Transport processes in heavy metal fluoride glasses

Na self-diffusion, Li self-diffusion, Na⁺–Li⁺ ion exchange, electrical conductivity, and mechanical relaxation have been studied below T_g on glasses of the system ZrF₄–BaF₂–LaF₃–AF (A=Na, Li), with A=10, 20, 30 mol%. Compared to the transport mechanism in alkali-containing silicate glasses, the mechanisms in these non-oxide glasses are anomalous. Thus the self-diffusion coefficient of Na decreases with increasing NaF content, whereas that of Li increases with increasing LiF content. Both the electrical conductivity and the Na⁺–Li⁺ ion exchange reach a minimum at ≈ 20 mol% LiF, and the mechanical relaxation shows one peak for the 20 and 30 mol% LiF-glasses and two peaks for the glass with 10 mol% LiF, evidencing both a contribution of F⁻ and Li⁺ ions to the transport. Moreover, the presence of the three partially interacting mobile species F⁻, Na⁺, Li⁺ obviously leads to an anionic–cationic mixed ion effect.

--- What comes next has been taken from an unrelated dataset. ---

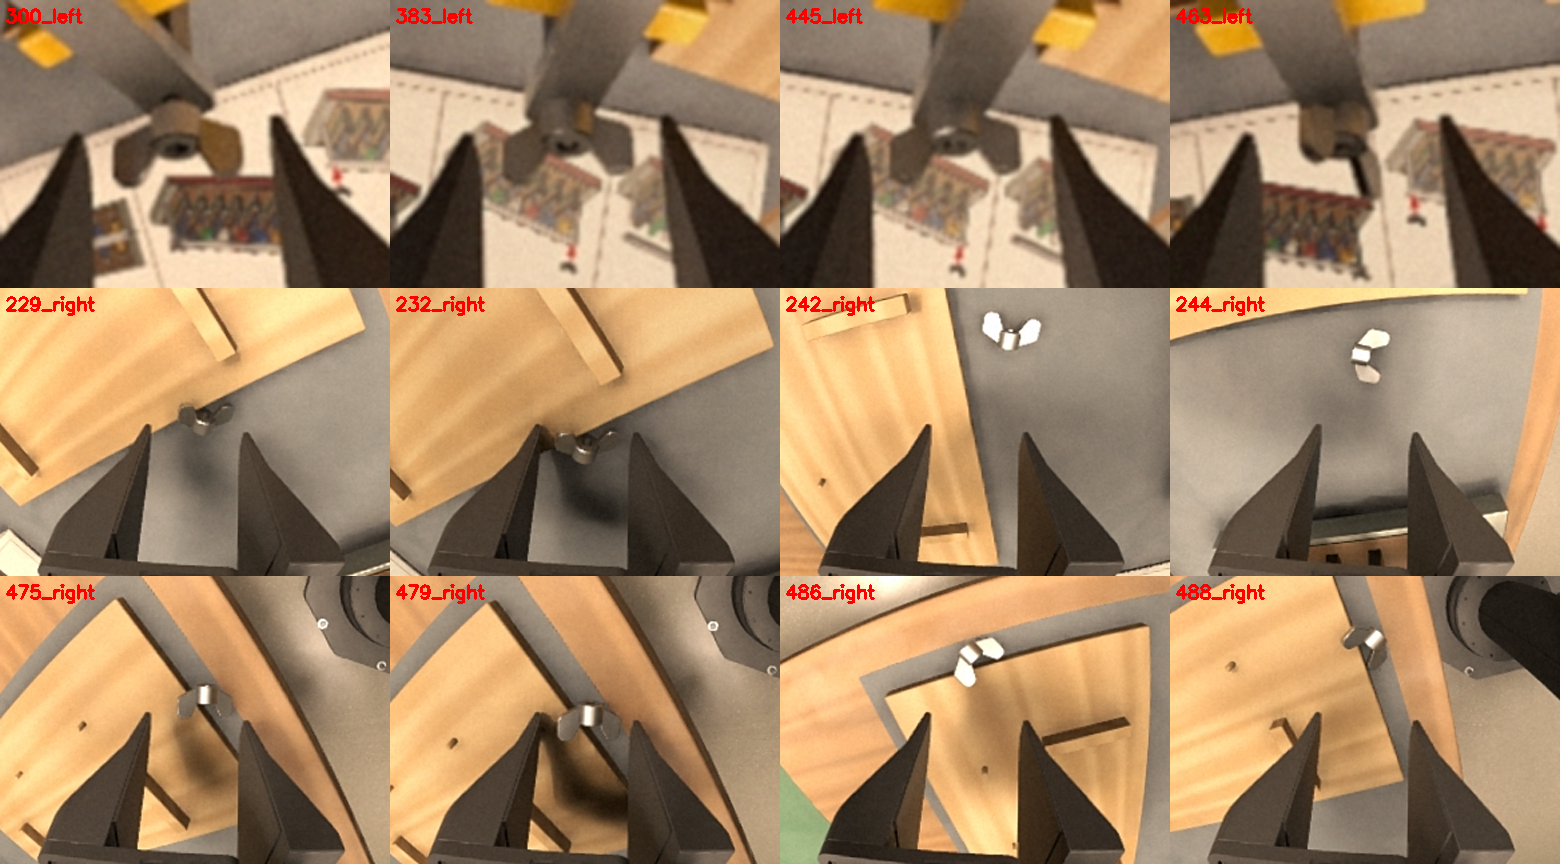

Applying the Nernst–Einstein equation to the Li⁺ transport in LiF-containing glasses shows that its mechanism is dissimilar to that in oxide glasses. Calculated short jump distances possibly can be interpreted as an Li⁺ movement via energetically suitable sites near F⁻ ions. Likewise the Nernst–Planck model, successfully applied to the ionic transport in mixed alkali silicate glasses, obviously does also not hold for the present heavy metal fluoride glasses.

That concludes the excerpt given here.